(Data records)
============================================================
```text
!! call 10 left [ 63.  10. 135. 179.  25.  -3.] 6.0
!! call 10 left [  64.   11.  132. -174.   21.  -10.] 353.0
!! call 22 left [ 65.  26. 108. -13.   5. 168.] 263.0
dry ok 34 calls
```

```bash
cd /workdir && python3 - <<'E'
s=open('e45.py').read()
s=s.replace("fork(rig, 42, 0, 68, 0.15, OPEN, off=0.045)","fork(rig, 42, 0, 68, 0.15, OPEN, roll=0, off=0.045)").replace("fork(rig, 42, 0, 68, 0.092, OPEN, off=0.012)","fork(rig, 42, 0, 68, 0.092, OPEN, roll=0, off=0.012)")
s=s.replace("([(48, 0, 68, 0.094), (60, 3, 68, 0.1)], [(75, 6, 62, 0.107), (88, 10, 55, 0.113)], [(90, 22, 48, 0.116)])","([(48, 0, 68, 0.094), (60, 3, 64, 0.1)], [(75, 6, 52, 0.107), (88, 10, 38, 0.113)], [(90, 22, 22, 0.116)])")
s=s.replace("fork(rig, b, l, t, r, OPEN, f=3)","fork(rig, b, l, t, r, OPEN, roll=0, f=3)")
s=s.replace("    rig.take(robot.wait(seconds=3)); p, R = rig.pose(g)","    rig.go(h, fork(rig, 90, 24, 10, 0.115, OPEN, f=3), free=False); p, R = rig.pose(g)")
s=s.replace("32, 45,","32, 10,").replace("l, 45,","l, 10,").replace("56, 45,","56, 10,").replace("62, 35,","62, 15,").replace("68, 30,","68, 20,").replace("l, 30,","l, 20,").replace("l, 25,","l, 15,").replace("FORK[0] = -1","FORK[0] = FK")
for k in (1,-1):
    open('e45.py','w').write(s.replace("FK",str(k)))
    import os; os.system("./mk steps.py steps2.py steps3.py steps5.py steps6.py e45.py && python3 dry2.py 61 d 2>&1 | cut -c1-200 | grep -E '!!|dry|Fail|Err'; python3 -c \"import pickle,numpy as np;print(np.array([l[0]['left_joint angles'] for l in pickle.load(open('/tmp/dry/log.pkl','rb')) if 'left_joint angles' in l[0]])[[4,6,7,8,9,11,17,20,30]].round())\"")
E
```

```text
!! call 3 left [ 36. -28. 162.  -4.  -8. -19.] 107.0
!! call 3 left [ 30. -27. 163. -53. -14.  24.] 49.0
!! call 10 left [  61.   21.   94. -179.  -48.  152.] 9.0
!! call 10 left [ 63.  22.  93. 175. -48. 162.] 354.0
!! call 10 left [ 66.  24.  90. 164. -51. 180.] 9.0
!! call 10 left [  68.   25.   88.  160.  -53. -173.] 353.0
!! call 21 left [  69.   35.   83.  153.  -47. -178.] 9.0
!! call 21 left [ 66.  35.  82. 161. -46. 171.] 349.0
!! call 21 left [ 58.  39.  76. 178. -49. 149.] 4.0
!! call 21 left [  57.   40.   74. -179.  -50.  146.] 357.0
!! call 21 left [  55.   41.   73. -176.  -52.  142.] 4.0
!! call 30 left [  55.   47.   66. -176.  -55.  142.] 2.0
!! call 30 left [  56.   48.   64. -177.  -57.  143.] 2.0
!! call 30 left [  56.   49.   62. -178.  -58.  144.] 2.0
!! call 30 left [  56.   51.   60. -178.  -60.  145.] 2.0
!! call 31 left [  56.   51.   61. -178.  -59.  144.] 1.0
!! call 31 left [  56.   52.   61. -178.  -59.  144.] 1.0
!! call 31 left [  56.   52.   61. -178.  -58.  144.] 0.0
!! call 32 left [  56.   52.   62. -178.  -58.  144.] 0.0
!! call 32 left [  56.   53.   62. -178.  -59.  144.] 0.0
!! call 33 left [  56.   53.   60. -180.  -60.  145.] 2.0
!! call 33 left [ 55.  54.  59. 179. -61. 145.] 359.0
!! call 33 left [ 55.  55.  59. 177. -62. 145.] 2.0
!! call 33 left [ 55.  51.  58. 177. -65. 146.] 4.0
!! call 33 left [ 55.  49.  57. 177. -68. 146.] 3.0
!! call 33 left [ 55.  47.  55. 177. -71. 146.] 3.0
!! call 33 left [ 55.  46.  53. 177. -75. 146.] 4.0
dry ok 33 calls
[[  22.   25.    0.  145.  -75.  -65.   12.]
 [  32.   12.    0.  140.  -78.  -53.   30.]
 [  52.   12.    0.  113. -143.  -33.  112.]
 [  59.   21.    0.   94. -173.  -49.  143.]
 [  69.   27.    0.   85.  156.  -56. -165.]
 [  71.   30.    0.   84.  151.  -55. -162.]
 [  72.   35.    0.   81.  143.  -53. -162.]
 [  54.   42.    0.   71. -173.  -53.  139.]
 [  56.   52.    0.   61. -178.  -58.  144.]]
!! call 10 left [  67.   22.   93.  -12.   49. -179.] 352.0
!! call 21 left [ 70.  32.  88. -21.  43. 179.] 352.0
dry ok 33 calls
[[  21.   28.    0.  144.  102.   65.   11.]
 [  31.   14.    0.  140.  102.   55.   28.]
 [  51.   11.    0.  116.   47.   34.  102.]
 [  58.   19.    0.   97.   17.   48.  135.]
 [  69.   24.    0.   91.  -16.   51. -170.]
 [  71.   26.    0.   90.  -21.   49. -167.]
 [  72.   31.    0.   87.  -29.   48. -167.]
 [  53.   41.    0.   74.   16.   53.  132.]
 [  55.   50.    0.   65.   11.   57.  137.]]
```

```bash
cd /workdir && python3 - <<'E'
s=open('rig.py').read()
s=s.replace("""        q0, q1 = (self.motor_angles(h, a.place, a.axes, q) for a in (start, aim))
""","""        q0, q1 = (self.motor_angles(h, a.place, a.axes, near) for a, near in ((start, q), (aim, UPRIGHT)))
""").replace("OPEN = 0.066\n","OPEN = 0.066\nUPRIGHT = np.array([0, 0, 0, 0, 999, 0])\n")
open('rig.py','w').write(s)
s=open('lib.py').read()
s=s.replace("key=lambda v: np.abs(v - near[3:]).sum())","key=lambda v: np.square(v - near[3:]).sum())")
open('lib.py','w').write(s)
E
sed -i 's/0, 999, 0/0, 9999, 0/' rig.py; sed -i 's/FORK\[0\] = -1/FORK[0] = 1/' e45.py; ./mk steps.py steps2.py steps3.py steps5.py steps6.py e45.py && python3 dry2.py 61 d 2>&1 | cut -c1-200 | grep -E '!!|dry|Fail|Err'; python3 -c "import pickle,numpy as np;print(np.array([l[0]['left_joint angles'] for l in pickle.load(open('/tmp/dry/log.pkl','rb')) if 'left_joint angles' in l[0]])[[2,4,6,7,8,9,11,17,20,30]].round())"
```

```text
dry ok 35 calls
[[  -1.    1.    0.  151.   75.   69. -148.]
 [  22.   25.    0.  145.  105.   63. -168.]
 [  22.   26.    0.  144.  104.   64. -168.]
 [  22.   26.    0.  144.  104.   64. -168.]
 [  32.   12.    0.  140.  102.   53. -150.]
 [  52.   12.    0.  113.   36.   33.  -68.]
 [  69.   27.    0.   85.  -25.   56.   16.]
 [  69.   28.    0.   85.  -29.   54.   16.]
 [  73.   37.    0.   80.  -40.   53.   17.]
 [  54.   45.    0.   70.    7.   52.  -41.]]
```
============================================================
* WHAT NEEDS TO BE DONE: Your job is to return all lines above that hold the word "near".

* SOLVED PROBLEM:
""","""        q0, q1 = (self.motor_angles(h, a.place, a.axes, near) for a, near in ((start, q), (aim, UPRIGHT)))
s=s.replace("key=lambda v: np.abs(v - near[3:]).sum())","key=lambda v: np.square(v - near[3:]).sum())")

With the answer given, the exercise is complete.